Neben den von der Ärztekammer vorgegebenen Lernzielen der Facharzt-Weiterbildung sieht sich unsere Klinik verpflichtet, in der Weiterbildung Inhalte zu vermitteln, die über das Expertenwissen hinausgehen. Zum Teil sind diese Inhalte in der neuen Weiterbildungsordnung enthalten, zum Teil gehen diese übergeordneten Weiterbildungsziele ("Kompetenzen" genannt) deutlich über die Weiterbildungsordnung hinaus. Nachfolgend finden Sie einige Erläuterungen zu den verschiedenen Kompetenzen.

Kompetenz „medizinischer Experte“

> Demonstration sinnvoller Patientenversorgung (Standard)

  • Relevantes Grundlagen- und differenziertes Fachwissen
  • Sinnvolle Synthese von Informationen den Patienten und den Eingriff bzw. die Situation betreffend und daraus folgend adäquater Einsatz von diagnostischen und therapeutischen Maßnahmen
  • Beherrschung von Fertigkeiten und Methoden, die dem aktuellen Facharztkatalog entsprechen
  • Evidenzbasiertes Handeln

> Adäquate Wissensweitergabe

  • Bed-side-teaching, Halten verständlicher Vorträge

Kompetenz „Lebenslanges Lernen“

  • Entwicklung, Implementierung und Kontrolle einer Strategie zur lebenslangen Weiterbildung
  • Durchführung und kritische Bewertung von Literaturrecherchen
  • Fallvorstellung aus der eigenen Praxis im Rahmen von MM-Konferenzen
  • Kritische Bewertung von Fortbildungsinhalten und medizinischer Informationsquellen

Kompetenz „Professionelles Verhalten“

  • Anwendung ethischer und rechtlicher Grundsätze
  • Übernahme und Abgabe von Verantwortung, adäquate Selbsteinschätzung
  • Zuverlässigkeit, Pünktlichkeit, Kollegialität, Rücksprache/ Austausch mit Assistenzarztkollegen, Fach- und Oberärzten
  • Ruhiges, sicheres und freundliches Auftreten gegenüber Patienten, Angehörigen und Mitarbeitern aller Berufsgruppen
  • Überprüfung der eigenen Leistung, des eigenen Handelns und ggf.
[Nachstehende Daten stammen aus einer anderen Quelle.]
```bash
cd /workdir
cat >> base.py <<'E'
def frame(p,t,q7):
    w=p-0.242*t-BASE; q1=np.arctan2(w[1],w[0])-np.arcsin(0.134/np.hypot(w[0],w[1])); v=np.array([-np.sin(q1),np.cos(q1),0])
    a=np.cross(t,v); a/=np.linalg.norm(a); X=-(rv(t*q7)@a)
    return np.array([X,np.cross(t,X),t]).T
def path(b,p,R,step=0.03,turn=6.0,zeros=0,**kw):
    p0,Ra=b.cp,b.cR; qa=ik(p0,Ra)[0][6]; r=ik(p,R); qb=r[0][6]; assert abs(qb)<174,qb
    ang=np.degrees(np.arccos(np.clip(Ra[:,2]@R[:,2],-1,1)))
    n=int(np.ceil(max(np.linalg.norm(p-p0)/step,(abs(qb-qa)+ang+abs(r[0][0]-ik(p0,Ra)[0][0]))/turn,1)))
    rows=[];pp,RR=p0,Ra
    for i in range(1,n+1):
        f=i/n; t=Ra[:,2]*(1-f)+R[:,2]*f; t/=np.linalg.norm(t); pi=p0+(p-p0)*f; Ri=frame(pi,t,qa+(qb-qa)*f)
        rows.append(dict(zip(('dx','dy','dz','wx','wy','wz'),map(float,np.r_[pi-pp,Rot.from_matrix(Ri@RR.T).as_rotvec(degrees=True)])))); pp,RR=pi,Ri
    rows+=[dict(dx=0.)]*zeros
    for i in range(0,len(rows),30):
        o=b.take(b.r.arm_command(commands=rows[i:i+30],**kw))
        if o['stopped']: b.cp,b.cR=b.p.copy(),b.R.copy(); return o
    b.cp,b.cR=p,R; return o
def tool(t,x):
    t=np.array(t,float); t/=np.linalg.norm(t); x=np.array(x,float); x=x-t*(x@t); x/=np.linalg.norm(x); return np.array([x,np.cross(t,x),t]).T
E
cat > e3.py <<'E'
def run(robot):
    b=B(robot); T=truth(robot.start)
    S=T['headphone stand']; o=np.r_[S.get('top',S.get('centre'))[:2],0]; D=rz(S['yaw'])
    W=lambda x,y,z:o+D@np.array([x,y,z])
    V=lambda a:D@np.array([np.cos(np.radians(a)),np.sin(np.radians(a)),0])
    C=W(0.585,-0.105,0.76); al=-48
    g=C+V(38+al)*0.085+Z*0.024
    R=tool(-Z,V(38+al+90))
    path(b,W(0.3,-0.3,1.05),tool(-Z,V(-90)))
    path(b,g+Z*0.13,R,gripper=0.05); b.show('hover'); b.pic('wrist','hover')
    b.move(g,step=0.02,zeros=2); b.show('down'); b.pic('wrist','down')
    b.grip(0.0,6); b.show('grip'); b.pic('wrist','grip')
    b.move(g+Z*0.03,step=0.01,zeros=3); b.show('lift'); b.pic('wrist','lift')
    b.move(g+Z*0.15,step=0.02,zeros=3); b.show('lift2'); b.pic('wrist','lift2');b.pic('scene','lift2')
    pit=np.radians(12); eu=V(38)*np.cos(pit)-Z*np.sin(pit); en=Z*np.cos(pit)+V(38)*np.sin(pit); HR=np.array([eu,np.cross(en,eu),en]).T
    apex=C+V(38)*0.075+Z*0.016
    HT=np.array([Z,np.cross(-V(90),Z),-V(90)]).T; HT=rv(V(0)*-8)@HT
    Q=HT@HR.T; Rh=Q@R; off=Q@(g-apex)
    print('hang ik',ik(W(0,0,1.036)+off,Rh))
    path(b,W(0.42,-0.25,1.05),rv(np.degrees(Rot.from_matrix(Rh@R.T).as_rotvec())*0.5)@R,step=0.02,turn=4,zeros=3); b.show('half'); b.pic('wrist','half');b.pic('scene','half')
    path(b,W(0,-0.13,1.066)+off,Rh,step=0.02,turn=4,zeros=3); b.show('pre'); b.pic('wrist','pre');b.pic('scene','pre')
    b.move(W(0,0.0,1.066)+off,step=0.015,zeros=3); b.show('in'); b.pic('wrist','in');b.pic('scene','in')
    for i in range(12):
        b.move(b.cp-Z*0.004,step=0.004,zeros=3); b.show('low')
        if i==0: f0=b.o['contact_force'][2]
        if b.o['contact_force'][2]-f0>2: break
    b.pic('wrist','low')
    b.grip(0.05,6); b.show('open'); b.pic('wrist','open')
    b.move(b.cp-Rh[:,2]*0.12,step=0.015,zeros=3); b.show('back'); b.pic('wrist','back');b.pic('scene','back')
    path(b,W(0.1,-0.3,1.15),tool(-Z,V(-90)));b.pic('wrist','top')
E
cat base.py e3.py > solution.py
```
Korrektur
  • Umsetzung von Qualitätssicherungsmethoden
  • Nachvollziehbare und relevante Dokumentation
  • Schaffung eines optimalen Arbeitsumfeldes
  • Meldung von Beinahezwischenfällen an zentrale Meldesysteme (CIRS)
  • Nachbesprechung von Zwischenfällen im Team
  • Annahme von Kritik bzw. Äußerung derselben auf konstruktive Weise

Kompetenz „Kommunikation mit Patienten und Angehörigen“

  • Anwendung patientenzentrierter Gesprächstechnik
  • Schaffung einer der Situation angemessenen und ruhigen Atmosphäre
  • Zuhören und Einbeziehung mehrerer Gesprächspartner (Patient und Angehörige)
  • Berücksichtigung der Intimsphäre des Patienten und der Schweigepflicht
  • Schaffung eines Arzt-Patienten-Kontaktes, der auf Verständnis, Respekt, Empathie und Vertrauen beruht
  • Verständliche Kommunikation und Einbeziehung von Patient und Angehörigen in die Entscheidungsfindung, angemessene Mitteilung negativer Diagnosen

Kompetenz „Effiziente Zusammenarbeit im Team“

  • Effektive Mitarbeit im Team (je nach Situation Übernahme von Verantwortung, Treffen von Entscheidungen oder Ausführung von Anweisungen)
  • Respektieren anderer Teammitglieder und deren Kompetenzen, Einbeziehung anderer Teammitglieder
  • Konstruktive Diskussion von Stärken und Schwächen im Team, Reflexion des eigenen Verhaltens
  • Beitrag zur homogenen Kommunikation des Teams gegenüber Patienten

Kompetenz „Management und Organisation“

  • Sinnvolle Nutzung vorhandener Ressourcen, wirtschaftliches und umweltfreundliches Arbeiten
  • Vorbesprechung bestimmter Abläufe, vorausschauendes Arbeiten
  • Treffen klarer Entscheidungen und Anweisungen
  • Ausüben einer Vorbildfunktion

Kompetenz „Gesundheitsfürsorge“

  • Beteiligung an integrierter Versorgung (z.B. klinische Behandlungspfade, Schmerztherapie, ambulante Gesundheitseinrichtungen)
  • Kenntnis der Strukturen des Gesundheitssystems, Nutzung und kritische Wertung derselben
  • Erkennen anästhesiologischer und nichtanästhesiologischer Risikofaktoren und Beratung hinsichtlich Verhaltensänderung ( z.B. während der Prämedikationsvisite)
  • Vorbildfunktion

Simulationskurse

Im Rahmen der Facharztweiterbildung Anästhesiologie empfiehlt unsere Klinik an folgenden Simulationskursen im jeweiligen Ausbildungsjahr teilzunehmen:

 

1. Jahr: Advanced Cardiac Life Support (ACLS)-Kurs + Crisis Resource Management (CRM)-Kurs

2. Jahr: Berliner RegionalAnästhesie INtensiv (BRAIN)-Kurs

3. Jahr: Echo-/Ultraschallkurs (PFE – perioperative fokussierte Echokardiographie)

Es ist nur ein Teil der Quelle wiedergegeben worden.